GRUPPO COLFOSCO |
Dicembre 2015 |
1957: Narciso Zanco, detto Cisi, mette a disposizione una stanza della sua
osteria per le riunioni di alcuni amici. Lì nasce il gruppo alpini Colfosco e
proprio l'osteria da Cisi ne diventa la prima sede.
Siamo negli anni della
ricostruzione e del faticoso rientro nella normalità: per anni il ricordo dei
lutti e delle distruzioni di quella immane tragedia che è stata la guerra hanno
gravato come macigni sulla vita di tante famiglie. Ora tutti vogliono
dimenticare per andare avanti.
Ma non tutto si può dimenticare.
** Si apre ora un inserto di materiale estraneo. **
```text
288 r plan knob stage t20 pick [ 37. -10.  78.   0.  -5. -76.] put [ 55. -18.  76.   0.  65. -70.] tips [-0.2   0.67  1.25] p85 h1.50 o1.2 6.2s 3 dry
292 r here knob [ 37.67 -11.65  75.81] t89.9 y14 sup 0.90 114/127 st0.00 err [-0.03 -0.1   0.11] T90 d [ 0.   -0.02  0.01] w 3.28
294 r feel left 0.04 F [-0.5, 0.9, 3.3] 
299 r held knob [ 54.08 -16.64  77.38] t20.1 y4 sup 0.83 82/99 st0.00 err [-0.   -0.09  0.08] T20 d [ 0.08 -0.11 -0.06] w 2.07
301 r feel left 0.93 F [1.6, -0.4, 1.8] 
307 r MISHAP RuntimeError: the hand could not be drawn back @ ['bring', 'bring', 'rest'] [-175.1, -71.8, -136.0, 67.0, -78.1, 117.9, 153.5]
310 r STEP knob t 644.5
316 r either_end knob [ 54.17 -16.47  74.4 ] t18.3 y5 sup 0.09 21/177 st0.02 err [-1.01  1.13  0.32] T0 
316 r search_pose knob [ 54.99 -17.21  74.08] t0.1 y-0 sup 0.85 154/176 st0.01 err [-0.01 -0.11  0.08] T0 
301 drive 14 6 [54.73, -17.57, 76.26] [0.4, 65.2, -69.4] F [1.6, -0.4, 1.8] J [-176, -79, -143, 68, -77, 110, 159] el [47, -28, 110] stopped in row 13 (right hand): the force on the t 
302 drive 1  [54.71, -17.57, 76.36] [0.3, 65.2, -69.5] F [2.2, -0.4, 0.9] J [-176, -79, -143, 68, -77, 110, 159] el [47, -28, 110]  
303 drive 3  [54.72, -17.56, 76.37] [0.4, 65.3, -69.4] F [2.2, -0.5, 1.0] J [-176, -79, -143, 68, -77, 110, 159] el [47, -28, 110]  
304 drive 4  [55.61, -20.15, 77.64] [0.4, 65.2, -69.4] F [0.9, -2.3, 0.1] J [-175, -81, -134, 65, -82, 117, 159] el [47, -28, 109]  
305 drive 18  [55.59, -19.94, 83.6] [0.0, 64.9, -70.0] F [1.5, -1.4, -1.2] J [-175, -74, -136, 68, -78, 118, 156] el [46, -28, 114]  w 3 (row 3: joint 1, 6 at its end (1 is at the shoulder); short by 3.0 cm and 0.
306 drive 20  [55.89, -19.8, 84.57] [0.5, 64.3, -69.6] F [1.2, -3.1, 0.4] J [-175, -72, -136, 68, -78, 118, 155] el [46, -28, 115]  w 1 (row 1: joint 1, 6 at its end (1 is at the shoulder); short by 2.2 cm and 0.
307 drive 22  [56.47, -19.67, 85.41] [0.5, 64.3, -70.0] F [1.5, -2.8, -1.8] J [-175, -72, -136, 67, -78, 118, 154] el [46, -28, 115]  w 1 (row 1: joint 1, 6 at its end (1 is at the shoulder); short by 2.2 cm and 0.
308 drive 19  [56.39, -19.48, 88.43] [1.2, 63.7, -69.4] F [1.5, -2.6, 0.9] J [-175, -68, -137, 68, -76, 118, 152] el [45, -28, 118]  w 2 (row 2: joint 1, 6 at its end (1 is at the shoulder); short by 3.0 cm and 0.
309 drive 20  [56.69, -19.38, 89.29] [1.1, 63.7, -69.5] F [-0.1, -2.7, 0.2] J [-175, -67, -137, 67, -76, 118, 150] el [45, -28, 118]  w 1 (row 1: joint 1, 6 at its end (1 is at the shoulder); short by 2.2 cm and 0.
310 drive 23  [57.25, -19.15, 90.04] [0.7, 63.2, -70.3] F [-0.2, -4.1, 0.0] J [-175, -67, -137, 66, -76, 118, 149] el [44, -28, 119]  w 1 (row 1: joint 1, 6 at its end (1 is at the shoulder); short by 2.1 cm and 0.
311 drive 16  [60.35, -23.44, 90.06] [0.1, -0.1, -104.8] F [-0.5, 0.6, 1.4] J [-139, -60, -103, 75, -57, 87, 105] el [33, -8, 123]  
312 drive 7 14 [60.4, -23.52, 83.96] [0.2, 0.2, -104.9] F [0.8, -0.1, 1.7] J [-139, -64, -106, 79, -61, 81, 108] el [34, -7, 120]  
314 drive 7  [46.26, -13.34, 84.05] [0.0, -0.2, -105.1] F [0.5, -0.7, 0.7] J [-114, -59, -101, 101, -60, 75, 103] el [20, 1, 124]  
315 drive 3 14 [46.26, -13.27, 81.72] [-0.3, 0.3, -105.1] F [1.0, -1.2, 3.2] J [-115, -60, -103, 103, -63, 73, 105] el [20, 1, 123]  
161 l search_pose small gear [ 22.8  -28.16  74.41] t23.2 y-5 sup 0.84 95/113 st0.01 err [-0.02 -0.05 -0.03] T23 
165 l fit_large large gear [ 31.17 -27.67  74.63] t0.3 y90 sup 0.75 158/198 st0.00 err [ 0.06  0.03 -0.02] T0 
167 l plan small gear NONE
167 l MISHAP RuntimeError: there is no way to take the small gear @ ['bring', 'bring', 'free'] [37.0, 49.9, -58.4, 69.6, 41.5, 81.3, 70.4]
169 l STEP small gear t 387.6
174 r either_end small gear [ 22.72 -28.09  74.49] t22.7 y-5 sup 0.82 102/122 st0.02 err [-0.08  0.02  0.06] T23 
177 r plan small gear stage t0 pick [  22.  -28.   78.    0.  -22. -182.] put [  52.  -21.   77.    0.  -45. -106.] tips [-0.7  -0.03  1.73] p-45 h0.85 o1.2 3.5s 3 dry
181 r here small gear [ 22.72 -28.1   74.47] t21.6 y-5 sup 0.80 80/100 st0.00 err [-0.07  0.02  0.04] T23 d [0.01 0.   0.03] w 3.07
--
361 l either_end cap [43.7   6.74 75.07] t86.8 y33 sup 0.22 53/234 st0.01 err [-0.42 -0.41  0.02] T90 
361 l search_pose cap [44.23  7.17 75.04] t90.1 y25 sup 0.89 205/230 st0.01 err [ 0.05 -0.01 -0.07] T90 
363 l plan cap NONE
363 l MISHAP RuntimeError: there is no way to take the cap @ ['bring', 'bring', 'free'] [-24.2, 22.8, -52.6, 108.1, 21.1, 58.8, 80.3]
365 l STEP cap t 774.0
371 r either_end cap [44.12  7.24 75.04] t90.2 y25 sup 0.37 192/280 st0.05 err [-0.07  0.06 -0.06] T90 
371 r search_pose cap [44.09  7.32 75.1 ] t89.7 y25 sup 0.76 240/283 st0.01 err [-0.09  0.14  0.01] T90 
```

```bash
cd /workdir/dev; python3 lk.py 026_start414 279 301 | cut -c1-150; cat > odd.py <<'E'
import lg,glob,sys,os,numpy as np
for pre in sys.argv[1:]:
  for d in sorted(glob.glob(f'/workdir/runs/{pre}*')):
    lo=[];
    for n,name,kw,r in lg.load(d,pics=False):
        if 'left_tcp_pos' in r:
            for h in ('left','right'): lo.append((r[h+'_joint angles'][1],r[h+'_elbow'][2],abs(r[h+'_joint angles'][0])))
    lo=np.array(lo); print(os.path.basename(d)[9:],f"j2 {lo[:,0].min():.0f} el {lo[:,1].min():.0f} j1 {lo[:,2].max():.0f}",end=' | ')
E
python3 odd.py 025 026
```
Non
si posso dimenticare i compagni che sono morti in una terra che non era la loro
per una guerra che non era la loro.
E' in questo contesto che un pugno di
uomini, i reduci alpini, decidono di aggregarsi in gruppo con lo scopo di
mantenere vivo quello spirito di corpo nato nei lunghi mesi di guerra,
aiutandosi reciprocamente e aiutando, diventando un punto di riferimento nel
paese.
A indicare che quel luogo è consacrato all'identità alpina, in una
parete della stanza è appeso il primo gagliardetto del gruppo. Lo ha creato la
signora Edi Trentin Zanco, moglie del Cisi, che è stata quindi diretta
testimone, e forse qualcosa di più, della
nascita del Gruppo.
Tutto
questo è tornato alla memoria degli alpini di Colfosco in occasione del
novantesimo compleanno della signora Edi, 90 anni portati splendidamente. E,
come usano gli Alpini di questo paese adagiato sulle colline che degradano verso
il Piave, l'hanno fatto alla loro maniera, e cioè con una sontuosa cena presso
la sede. Naturalmente con i familiari e alla presenza del sindaco dott.ssa
Scarpa.
È stata l'occasione, per le penne nere di Colfosco, per esprimere la
loro riconoscenza, l'occasione, per la dinamica e vulcanica signora Edi, per
andare ai ricordi di quell'irripetibile stagione fatta di lavoro, impegno e
iniziative. Ha ricordato la passione
dei fondatori del gruppo, Nino Barro,
Attilio Zanardo e Nino Trentin, quel Nino Trentin che era chiamato il padre dei
poveri per il suo impegno nei confronti di chi era in difficoltà, aiutando e
indirizzando verso le persone giuste quelli che stentavano ancora a far quadrare
il pranzo con la cena.
Poteva accadere che nel bel mezzo di un incontro
qualcuno intonasse una nenia alpina, che tutt'altro era che esibizione canora,
stante il fatto che i testi ricordavano spesso tristi, difficili e a volte
tragici momenti vissuti. Notevole il tratto umano dei personaggi, accomunati da
allegria e ottimismo. E c'erano, naturalmente, le cene e le bevute, qualcuna
anche abbondante.
La serata è stata anche l'occasione per andare a quei
tempi lontani quando, dopo la messa o il vespero, c'era sempre l'osteria e
nell'osteria si compiva il rito della socialità. E poteva capitare che nelle
calde notti d'estate le interminabili partite a
bocce andassero avanti fino
al mattino e solo il suono della campana della vicina parrocchiale, che
annunciava messa prima, facesse desistere i giocatori.
Tutto è cambiato,
delle concitate partite a morra e a carte è rimasto solo un lontano brusio, del
campo di bocce si è persa anche la memoria.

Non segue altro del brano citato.